Senin, 20 Januari 2014
Perayaan di Sekolah Ara
Perayaan natal semakin dekat. Saat itu Ara masih di sekolah lamanya sebut saja sekolah A. Beberapa hari itu agenda sekolahnya banyak berkisar seputar perayaan natal, seperti persiapan drama, berkirim kartu ucapan, cerita tentang Santa Klaus dan lain-lain.
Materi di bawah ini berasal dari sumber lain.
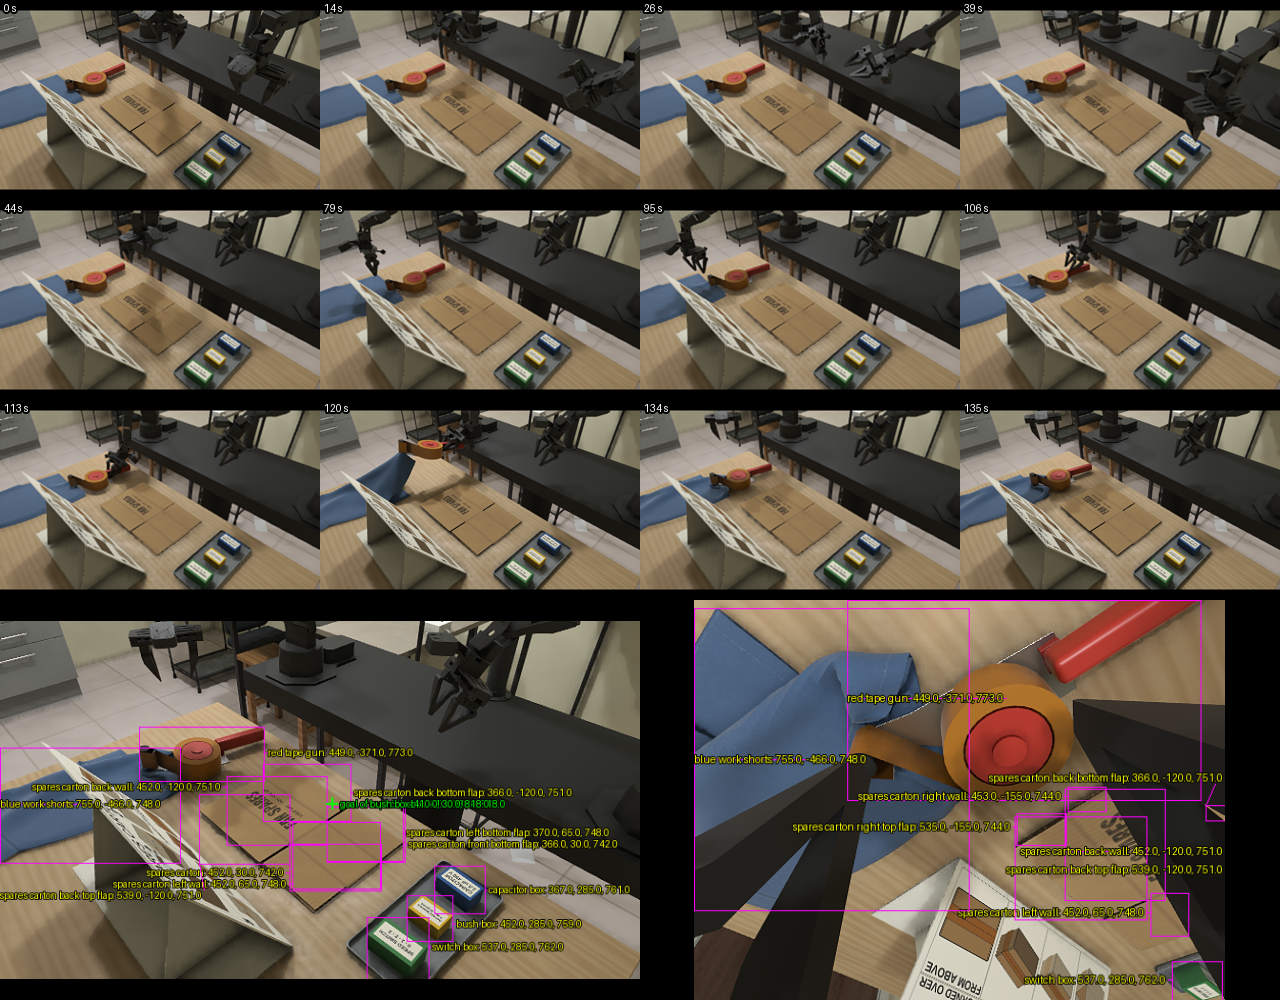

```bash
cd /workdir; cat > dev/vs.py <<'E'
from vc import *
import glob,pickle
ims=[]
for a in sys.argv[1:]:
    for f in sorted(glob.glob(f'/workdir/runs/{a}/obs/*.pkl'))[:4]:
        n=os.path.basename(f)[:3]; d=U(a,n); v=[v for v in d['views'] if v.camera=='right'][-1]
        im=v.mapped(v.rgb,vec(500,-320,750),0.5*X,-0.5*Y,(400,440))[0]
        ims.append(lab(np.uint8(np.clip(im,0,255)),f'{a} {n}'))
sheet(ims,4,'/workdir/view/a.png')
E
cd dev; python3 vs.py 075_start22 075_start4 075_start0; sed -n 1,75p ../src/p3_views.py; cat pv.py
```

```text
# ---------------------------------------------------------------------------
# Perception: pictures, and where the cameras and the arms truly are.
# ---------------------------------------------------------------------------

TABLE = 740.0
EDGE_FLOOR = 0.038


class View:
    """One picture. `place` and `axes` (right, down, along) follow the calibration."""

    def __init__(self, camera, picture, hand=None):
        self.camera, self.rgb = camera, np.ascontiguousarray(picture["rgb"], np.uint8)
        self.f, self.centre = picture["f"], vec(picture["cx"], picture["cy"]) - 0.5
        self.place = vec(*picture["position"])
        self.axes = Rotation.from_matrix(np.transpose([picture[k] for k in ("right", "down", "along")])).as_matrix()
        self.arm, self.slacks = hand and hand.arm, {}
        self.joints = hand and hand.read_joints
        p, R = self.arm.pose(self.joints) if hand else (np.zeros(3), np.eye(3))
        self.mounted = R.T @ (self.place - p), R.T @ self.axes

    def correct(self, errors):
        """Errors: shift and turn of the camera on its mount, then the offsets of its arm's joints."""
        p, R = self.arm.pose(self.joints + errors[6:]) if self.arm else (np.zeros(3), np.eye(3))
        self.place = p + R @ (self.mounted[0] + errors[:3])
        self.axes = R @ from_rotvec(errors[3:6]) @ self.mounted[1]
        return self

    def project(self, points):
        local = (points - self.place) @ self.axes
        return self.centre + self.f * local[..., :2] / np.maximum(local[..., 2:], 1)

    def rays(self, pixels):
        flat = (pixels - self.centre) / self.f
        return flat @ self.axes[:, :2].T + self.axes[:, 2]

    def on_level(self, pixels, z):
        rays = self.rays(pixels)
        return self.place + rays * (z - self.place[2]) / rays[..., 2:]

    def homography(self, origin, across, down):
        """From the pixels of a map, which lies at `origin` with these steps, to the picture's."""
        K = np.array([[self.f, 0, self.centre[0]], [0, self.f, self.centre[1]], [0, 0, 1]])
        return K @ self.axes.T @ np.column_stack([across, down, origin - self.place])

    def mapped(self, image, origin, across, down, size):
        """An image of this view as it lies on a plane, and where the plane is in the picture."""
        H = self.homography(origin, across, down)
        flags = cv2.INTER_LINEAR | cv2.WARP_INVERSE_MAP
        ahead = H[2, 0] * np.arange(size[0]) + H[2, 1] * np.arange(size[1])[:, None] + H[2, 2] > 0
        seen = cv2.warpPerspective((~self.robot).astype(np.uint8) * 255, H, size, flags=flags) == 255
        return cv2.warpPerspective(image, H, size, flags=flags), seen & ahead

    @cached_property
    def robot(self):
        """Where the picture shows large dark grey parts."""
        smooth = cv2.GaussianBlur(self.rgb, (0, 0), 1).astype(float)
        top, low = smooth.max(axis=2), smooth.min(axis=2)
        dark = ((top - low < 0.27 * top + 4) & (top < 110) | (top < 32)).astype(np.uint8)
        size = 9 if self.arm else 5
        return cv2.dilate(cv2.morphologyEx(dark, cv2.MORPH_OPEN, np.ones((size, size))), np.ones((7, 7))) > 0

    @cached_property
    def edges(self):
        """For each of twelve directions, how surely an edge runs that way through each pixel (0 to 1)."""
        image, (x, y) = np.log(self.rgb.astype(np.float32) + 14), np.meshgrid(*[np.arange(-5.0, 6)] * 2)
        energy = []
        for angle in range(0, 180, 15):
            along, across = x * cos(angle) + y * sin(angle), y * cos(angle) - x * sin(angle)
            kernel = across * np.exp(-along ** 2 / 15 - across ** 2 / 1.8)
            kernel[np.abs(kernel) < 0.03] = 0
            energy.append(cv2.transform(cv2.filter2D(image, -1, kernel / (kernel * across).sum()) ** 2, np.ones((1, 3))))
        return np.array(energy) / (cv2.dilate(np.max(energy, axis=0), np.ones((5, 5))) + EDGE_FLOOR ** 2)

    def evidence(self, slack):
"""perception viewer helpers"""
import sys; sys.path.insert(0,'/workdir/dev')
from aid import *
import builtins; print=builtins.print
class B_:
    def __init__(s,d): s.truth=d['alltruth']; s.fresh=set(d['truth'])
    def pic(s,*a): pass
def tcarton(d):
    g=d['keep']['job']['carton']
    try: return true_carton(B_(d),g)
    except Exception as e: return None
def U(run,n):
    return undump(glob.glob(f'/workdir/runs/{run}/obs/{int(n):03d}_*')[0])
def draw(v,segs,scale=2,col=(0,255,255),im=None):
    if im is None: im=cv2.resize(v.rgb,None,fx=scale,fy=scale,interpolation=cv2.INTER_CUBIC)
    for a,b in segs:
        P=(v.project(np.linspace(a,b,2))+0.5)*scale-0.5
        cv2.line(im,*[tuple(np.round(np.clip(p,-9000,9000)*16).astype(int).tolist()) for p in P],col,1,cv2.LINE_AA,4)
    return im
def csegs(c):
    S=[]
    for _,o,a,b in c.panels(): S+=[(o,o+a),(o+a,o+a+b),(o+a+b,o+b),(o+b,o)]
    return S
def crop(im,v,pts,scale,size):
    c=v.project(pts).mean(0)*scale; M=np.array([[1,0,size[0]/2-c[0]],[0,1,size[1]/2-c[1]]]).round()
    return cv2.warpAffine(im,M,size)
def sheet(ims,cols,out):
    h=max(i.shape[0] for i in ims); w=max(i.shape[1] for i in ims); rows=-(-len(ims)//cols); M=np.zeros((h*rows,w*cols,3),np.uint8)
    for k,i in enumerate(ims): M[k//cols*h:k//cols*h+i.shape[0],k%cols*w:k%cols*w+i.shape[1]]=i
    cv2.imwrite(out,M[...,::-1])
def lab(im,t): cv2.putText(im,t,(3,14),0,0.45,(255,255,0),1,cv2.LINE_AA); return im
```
Saat pulang sekolah, ada saja cerita atau pertanyaan yang dibawakan Ara, misalnya tentang baby Yesus, Santa Klaus, atau lagu-lagu natal yang kadang dia nyanyikan di rumah. Saya berusaha untuk tidak panik melihat "kebiasaan baru" Ara. Hanya berusaha mengalihkan dan memberi pengertian, misalnya saja saat dia menyanyikan lagu natal, saya ajak diskusi tentang lagu itu, misalnya itu lagu tentang apa, dinyanyikan untuk apa, dan sebagainya. Kemudian saya kenalkan dengan lagu-lagu islami yang tak kalah bagusnya dengan lagu itu. Abinya juga menunjukkan di Youtube, bahwa ada banyak lagu-lagu Islam yang enak untuk dinyanyikan. Alhamdulillah cara ini berhasil.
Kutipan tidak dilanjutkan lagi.